Machine learning studies the design of automatic methods for making predictions about the future based on past experiences. In the context of classification problems, machine-learning methods attempt to learn to predict the correct grouping of unseen examples. In the mid-1990s, Freund and Schapire introduced the meta-heuristic, Adaptive Boosting (AdaBoost), “…an approach to machine learning based on the idea of creating a highly accurate prediction rule by combining many relatively weak and inaccurate rules… Indeed, at its core, boosting solves hard machine-learning problems by forming a very smart committee of grossly incompetent but carefully selected members…” (Boosting: Foundations And Algorithms). As context for how boosting might work, the authors introduce the following toy problem in the opening paragraph to A Short Introduction To Boosting: “A horse-racing gambler, hoping to maximize his winnings, decides to create a computer program that will accurately predict the winner of a horse race based on the usual information...” As discovered by the early pioneers of expert systems in the 70s and 80s and as acknowledged by the authors, the biggest stumbling block to using experts is that many of them are unable to detail their decision process or even to rank order the importance of key variables. In light of this issue, Freund and Schapire point out that the beauty of boosting is that it builds on what experts can do not on what they cannot do, namely, given a specific scenario they are usually able to make a judgment in favor or against a particular outcome. For instance, we can ask an expert handicapper if a specific scenario - course and distance winner in last outing a week ago - would lead him to believe that it was more likely to win again or to finish out of the money. Note the phrase “more likely to” – this is a key strength of boosting - it asks for the balance of probabilities and not for the highly probable. The boosting phase combines many such simple, scenario-based rules into an overall weighted decision for an upcoming event.

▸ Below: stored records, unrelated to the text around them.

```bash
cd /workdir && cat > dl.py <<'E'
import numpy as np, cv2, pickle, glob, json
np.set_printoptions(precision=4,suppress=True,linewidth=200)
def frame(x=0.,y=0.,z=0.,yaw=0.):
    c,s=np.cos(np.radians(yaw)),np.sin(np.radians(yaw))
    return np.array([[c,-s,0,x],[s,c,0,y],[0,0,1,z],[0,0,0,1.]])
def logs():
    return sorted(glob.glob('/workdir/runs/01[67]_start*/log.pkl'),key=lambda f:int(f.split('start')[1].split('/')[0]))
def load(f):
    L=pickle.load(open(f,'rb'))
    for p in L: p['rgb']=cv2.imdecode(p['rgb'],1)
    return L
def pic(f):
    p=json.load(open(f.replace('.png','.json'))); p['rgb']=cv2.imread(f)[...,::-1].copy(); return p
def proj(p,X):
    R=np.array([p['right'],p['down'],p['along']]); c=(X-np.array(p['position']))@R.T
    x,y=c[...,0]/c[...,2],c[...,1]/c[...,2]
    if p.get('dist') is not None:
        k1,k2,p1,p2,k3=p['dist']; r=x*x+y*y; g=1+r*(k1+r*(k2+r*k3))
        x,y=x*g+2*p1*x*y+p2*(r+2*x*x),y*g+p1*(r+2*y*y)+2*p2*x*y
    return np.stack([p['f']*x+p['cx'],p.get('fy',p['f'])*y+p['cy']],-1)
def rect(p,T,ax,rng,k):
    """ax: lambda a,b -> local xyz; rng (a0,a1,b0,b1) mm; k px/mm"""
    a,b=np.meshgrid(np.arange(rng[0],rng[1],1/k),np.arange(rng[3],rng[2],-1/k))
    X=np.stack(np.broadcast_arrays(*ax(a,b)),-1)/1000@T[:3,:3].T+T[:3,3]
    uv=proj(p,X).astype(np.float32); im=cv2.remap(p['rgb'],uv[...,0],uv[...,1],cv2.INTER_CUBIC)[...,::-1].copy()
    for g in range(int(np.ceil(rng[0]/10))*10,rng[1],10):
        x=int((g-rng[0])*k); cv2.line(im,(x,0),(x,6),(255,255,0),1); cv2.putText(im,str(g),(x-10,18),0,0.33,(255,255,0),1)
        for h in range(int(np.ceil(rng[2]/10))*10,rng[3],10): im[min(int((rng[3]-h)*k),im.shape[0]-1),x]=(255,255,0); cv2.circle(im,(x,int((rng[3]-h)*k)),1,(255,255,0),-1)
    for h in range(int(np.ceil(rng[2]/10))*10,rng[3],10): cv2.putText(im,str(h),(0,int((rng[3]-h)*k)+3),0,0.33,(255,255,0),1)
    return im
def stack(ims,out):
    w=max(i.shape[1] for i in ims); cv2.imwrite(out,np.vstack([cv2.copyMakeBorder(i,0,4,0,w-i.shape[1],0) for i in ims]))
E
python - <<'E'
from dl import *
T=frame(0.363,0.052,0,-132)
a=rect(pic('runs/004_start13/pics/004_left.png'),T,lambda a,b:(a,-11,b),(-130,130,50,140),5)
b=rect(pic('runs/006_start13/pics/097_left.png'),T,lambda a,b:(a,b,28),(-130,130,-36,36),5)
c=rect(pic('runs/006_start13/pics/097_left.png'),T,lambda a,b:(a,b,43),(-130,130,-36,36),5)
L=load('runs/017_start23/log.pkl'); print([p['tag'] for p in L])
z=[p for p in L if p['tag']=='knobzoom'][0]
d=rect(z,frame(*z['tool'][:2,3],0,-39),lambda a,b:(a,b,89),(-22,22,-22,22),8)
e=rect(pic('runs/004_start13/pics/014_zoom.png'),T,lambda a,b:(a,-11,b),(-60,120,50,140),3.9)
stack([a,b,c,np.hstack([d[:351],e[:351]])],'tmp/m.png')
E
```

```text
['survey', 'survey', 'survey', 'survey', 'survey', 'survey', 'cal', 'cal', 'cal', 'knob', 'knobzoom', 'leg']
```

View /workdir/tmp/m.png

In its original specification, the defining quality of boosting was that it aggregated an incomplete set of “if-then” rules (decision stumps) that recursively address unexplored regions (areas for which previously chosen rules would give incorrect predictions) of existing data sets. The inherent strength of this approach is that it automatically leverages the key dimensions of Wisdom Of Crowds, namely, diversity, independence, decentralization, and aggregation
For a worked example applied to NFL prediction, see James McCaffrey’s Classification And Prediction Using Adaptive Boosting. For the underlying theory of why wisdom of crowds works, see Scott Page’s excellent The Difference. And finally, Malacaria And Smeraldi explore the relationship between the AdaBoost weight update procedure and Kelly’s theory of betting and also establish a connection between AdaBoost and Information theory in On AdaBoost And Optimal Betting Strategies.